Anomalies are samples that significantly deviate from the rest of the data and their detection plays a major role in building machine learning models that can be reliably used in applications such as data-driven design and novelty detection. The majority of existing anomaly detection methods either are exclusively developed for (semi) supervised settings, or provide poor performance in unsupervised applications where there is no training data with labeled anomalous samples. To bridge this research gap, we introduce a robust, efficient, and interpretable methodology based on nonlinear manifold learning to detect anomalies in unsupervised settings. The essence of our approach is to learn a low-dimensional and interpretable latent representation (aka manifold) for all the data points such that normal samples are automatically clustered together and hence can be easily and robustly identified. We learn this low-dimensional manifold by designing a learning algorithm that leverages either a latent map Gaussian process (LMGP) or a deep autoencoder (AE). Our LMGP-based approach, in particular, provides a probabilistic perspective on the learning task and is ideal for high-dimensional applications with scarce data. We demonstrate the superior performance of our approach over existing technologies via multiple analytic examples and real-world datasets.

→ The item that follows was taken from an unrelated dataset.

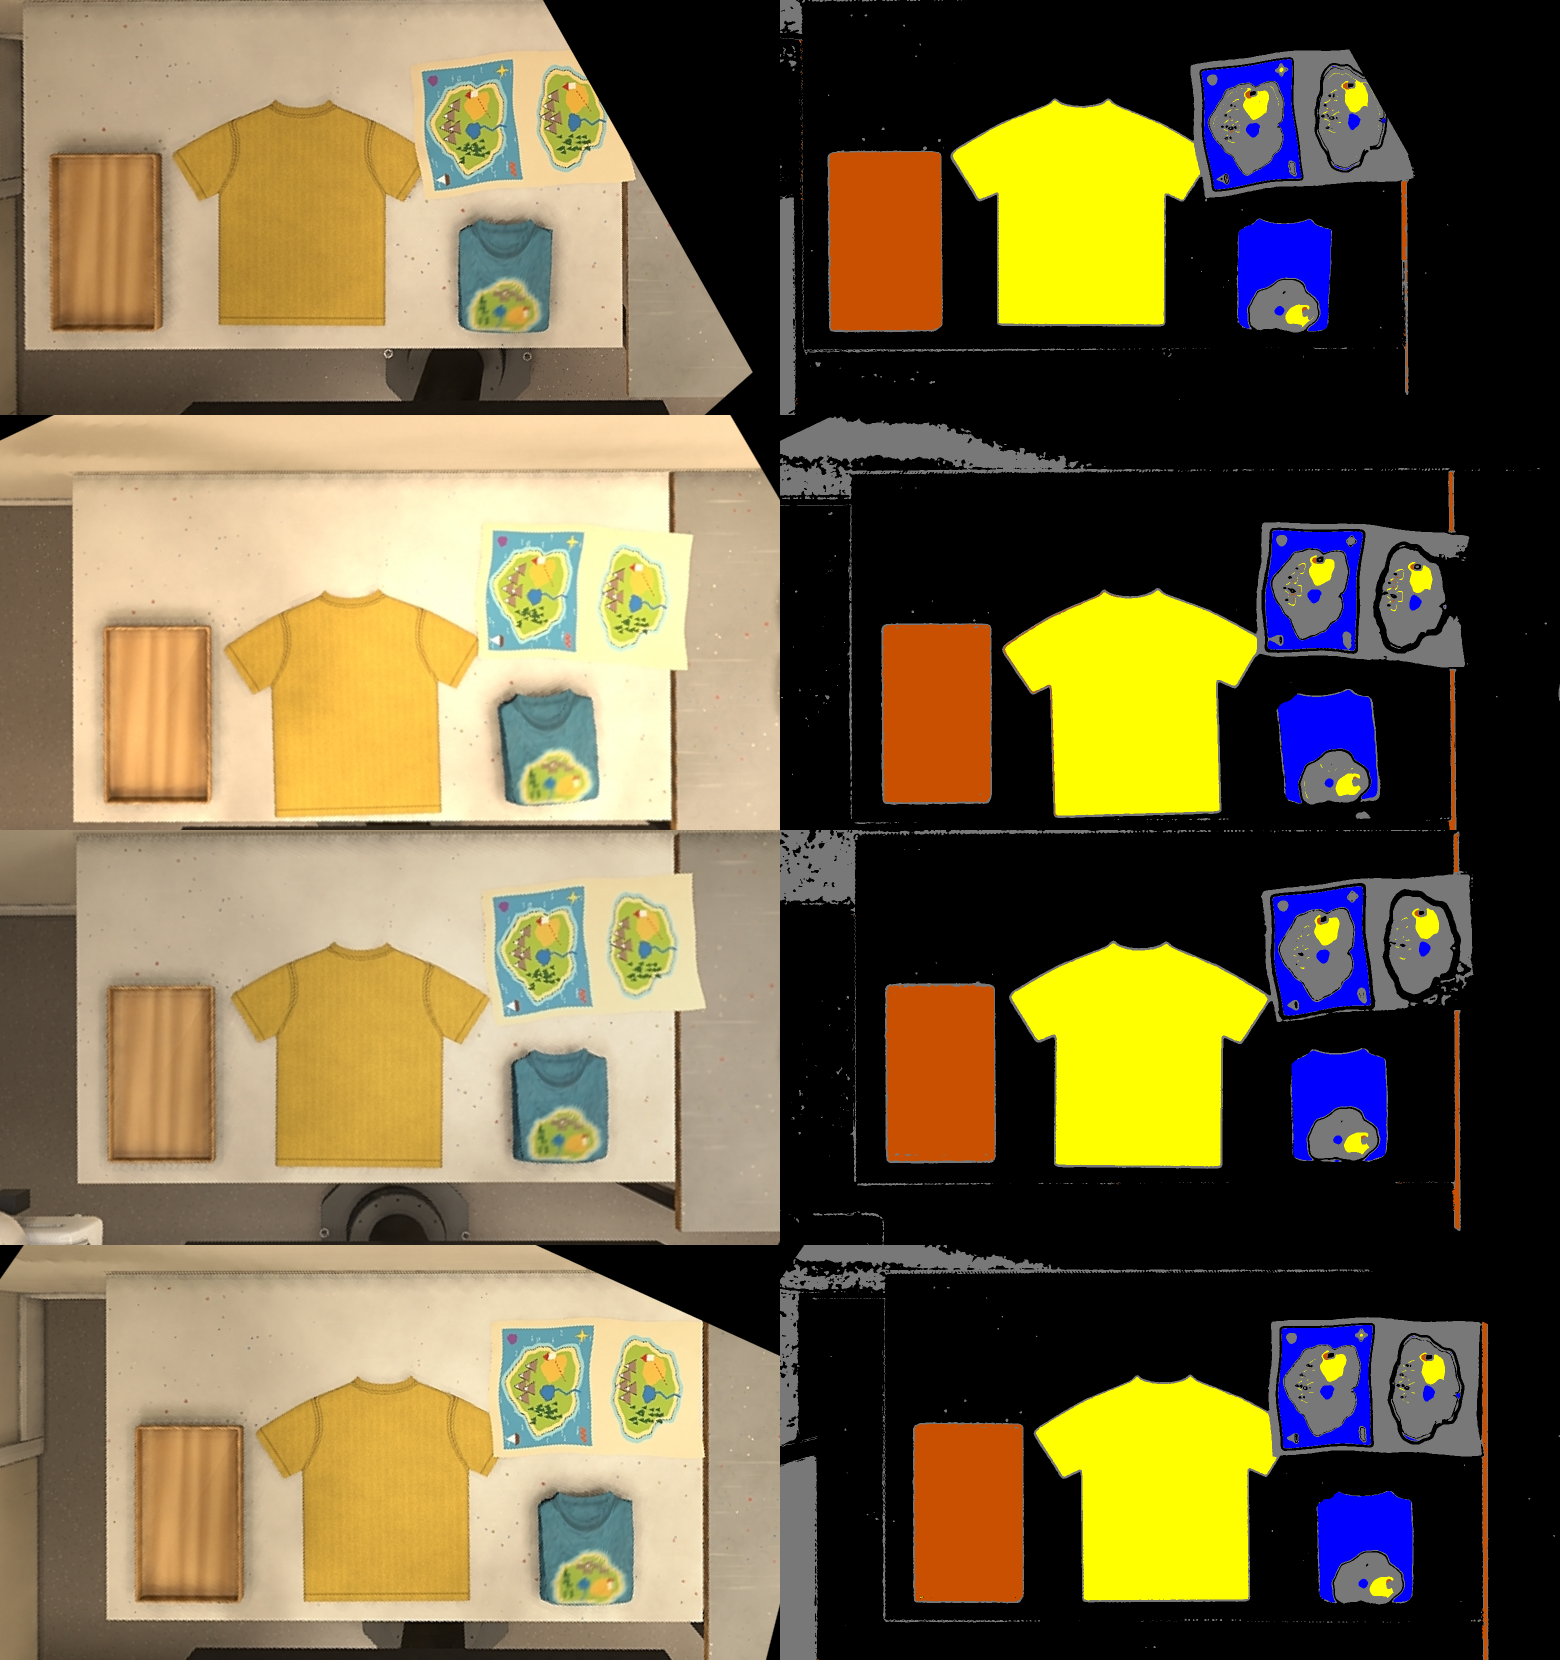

翻译：异常是指与其余数据显著偏离的样本，其检测在构建可可靠应用于数据驱动设计和新颖性检测等场景的机器学习模型中发挥着重要作用。现有的大多数异常检测方法要么专门针对（半）监督场景开发，要么在缺乏带标注异常样本训练数据的无监督应用中表现不佳。为弥补这一研究空白，我们提出了一种基于非线性流形学习的鲁棒、高效且可解释的方法，用于在无监督场景中检测异常。该方法的核心在于为所有数据点学习一个低维且可解释的潜表示（即流形），使得正常样本自动聚类，从而能够轻松且鲁棒地识别异常。我们通过设计一种学习算法来学习此低维流形，该算法利用潜映射高斯过程（LMGP）或深度自编码器（AE）。特别是基于LMGP的方法，它为学习任务提供了概率视角，特别适用于数据稀缺的高维应用。通过多个分析示例和真实世界数据集，我们证明了该方法相较于现有技术的优越性能。